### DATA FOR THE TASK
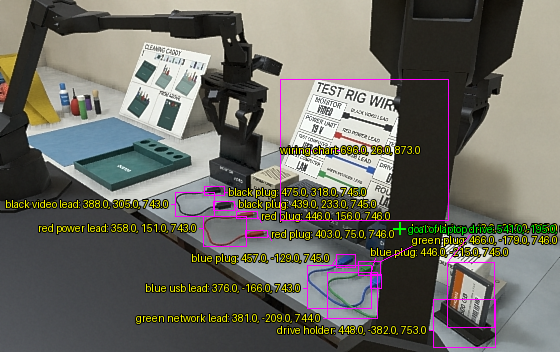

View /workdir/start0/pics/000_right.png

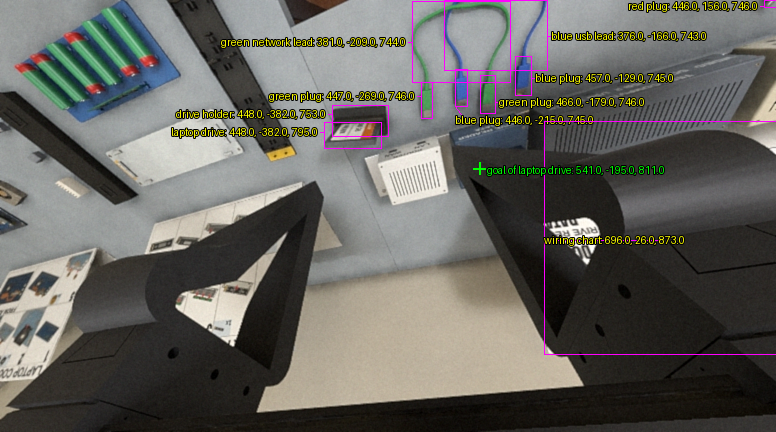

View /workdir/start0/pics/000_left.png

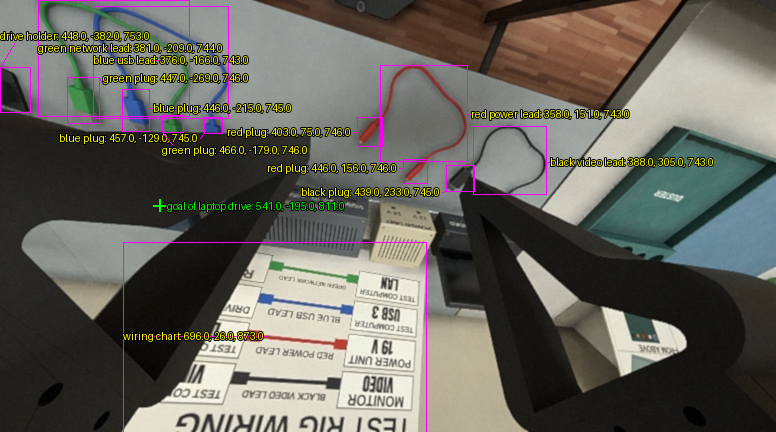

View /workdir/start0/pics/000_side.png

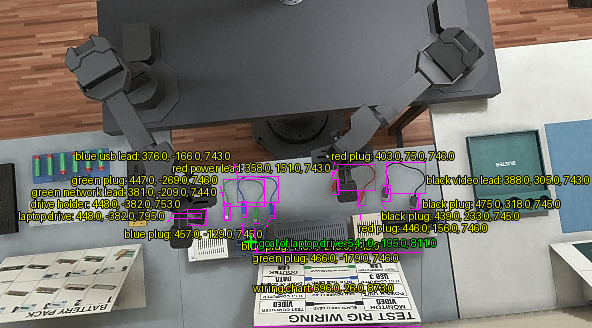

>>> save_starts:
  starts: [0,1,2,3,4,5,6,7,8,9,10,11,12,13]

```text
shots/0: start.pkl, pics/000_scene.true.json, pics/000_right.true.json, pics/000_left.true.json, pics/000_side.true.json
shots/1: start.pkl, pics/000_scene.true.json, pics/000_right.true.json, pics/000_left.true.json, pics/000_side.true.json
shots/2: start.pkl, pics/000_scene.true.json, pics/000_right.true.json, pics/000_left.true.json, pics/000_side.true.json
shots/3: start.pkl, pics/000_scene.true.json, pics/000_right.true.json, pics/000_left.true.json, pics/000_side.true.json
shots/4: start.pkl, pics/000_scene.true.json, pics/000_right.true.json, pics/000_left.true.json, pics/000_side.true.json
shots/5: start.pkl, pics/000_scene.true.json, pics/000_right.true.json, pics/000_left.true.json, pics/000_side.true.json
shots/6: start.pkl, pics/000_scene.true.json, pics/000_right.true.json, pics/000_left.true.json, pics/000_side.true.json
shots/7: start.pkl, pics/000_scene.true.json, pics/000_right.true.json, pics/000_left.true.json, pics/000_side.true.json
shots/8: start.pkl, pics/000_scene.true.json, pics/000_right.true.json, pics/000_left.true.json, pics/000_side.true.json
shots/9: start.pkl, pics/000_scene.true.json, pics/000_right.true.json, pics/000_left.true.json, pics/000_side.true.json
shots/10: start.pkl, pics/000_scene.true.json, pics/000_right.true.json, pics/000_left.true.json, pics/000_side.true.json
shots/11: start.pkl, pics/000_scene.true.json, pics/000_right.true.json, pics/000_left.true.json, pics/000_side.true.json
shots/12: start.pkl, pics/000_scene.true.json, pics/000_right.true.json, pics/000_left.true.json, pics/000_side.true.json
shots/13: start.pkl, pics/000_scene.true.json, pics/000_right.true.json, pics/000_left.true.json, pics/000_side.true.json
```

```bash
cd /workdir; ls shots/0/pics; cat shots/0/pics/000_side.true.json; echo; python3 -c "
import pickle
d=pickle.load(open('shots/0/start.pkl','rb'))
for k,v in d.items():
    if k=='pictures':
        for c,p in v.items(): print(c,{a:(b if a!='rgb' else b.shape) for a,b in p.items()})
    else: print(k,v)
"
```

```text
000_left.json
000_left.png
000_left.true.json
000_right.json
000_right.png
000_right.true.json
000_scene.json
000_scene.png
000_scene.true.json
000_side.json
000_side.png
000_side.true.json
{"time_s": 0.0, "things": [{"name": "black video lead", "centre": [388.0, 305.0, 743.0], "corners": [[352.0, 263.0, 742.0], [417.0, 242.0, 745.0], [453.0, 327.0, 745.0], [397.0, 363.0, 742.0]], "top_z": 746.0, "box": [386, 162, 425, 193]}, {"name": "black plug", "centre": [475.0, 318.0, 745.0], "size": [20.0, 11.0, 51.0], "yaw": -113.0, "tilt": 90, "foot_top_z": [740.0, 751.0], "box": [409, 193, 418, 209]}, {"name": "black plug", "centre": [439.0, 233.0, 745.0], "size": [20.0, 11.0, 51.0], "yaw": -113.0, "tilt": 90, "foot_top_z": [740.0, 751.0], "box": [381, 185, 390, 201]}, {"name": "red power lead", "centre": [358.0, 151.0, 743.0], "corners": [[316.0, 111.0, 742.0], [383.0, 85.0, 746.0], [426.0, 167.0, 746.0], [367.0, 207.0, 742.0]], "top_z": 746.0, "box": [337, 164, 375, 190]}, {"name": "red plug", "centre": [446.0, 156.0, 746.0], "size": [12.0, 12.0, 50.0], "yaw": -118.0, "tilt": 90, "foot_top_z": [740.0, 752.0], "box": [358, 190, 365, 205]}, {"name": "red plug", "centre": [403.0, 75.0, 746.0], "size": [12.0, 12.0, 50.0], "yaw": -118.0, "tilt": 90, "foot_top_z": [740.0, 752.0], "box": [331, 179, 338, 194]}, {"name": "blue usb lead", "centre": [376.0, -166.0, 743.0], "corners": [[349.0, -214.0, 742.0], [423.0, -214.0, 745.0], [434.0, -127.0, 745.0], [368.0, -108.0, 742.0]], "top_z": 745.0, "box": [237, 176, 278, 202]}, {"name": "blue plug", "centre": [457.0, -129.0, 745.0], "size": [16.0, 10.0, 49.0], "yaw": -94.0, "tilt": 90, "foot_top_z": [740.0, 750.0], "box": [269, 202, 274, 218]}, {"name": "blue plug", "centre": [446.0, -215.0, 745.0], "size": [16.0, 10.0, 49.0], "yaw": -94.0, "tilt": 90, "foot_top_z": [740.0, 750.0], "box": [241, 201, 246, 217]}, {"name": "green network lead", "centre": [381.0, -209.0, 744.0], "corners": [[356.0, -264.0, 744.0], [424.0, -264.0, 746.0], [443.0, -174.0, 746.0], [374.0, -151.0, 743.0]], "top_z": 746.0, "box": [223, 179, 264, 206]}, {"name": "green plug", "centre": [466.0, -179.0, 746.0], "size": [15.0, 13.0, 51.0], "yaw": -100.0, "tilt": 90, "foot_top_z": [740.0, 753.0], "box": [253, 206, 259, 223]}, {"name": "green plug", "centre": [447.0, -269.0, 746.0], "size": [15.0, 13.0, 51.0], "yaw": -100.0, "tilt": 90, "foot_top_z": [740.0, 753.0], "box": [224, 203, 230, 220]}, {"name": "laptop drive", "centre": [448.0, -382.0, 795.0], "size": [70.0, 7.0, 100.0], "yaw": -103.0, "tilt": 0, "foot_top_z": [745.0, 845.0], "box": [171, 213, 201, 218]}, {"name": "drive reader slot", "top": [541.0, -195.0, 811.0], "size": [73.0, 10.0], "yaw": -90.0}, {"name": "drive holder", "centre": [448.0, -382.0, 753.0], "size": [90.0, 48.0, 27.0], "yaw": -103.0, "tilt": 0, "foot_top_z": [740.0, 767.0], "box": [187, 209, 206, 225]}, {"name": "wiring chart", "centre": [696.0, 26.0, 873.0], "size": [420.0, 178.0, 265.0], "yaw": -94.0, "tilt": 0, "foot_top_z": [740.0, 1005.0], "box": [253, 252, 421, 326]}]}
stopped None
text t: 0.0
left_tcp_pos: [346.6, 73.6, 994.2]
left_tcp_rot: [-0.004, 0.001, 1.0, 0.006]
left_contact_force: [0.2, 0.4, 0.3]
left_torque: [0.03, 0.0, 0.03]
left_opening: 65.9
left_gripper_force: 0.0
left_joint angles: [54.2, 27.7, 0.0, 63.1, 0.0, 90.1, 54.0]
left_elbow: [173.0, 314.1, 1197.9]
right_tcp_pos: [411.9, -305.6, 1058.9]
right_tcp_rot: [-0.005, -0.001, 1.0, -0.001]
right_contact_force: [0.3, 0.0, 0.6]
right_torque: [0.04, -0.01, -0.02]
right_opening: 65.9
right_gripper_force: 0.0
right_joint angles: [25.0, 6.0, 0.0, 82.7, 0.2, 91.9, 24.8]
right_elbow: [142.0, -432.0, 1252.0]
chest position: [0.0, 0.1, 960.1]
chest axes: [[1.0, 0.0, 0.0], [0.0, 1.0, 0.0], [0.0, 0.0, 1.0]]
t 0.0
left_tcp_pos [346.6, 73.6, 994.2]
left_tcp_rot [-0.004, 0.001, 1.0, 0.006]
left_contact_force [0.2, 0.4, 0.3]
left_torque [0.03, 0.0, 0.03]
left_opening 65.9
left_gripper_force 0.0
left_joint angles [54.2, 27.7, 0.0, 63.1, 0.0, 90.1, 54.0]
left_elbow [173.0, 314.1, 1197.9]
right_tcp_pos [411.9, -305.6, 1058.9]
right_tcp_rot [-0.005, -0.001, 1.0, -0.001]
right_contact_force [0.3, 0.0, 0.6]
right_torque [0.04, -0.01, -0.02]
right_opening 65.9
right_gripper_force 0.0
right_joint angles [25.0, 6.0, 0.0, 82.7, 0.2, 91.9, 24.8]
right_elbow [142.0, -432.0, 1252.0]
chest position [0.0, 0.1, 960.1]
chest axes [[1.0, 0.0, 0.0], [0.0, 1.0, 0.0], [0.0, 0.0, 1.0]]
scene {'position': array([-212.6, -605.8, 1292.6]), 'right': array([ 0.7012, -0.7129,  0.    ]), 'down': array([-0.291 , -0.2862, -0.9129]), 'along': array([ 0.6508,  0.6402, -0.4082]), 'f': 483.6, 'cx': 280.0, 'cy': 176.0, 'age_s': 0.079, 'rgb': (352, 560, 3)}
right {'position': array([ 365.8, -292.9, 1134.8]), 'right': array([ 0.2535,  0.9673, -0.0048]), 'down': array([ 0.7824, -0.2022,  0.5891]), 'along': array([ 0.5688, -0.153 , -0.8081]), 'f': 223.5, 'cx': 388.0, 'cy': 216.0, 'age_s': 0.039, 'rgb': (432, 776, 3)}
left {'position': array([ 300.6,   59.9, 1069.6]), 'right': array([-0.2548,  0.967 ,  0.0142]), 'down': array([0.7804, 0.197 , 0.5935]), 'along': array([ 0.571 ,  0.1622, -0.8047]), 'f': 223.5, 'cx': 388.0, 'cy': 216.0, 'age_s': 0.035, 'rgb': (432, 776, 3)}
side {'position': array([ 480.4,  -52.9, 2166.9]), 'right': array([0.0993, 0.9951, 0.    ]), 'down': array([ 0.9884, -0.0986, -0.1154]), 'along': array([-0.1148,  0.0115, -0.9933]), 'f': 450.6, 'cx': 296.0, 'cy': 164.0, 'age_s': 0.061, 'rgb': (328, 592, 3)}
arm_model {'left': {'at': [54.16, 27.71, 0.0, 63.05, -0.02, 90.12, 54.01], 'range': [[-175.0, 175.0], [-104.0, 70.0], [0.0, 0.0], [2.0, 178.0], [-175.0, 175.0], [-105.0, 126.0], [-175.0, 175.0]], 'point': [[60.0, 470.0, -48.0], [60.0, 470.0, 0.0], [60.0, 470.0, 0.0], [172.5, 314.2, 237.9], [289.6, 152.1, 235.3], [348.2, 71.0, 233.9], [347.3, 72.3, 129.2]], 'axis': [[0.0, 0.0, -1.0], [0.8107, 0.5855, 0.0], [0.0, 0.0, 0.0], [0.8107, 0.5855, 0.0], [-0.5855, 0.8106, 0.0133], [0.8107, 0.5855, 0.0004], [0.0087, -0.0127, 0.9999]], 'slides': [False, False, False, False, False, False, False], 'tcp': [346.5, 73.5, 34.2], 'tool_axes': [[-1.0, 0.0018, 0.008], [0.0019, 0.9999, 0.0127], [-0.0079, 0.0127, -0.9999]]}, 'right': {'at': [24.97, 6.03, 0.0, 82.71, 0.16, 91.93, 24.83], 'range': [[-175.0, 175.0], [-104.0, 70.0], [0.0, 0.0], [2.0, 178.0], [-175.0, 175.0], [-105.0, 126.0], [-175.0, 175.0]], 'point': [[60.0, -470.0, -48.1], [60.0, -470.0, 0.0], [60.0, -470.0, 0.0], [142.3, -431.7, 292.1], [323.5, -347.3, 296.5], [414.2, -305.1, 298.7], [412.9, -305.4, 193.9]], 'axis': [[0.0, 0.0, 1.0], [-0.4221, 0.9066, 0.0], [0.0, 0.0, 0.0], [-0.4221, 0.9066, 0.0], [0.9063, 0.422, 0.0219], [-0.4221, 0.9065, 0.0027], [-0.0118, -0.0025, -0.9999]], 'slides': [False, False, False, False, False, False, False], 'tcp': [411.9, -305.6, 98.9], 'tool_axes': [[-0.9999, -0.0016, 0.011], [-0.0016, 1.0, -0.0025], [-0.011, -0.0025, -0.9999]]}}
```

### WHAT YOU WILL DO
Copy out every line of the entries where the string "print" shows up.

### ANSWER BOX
        for c,p in v.items(): print(c,{a:(b if a!='rgb' else b.shape) for a,b in p.items()})
    else: print(k,v)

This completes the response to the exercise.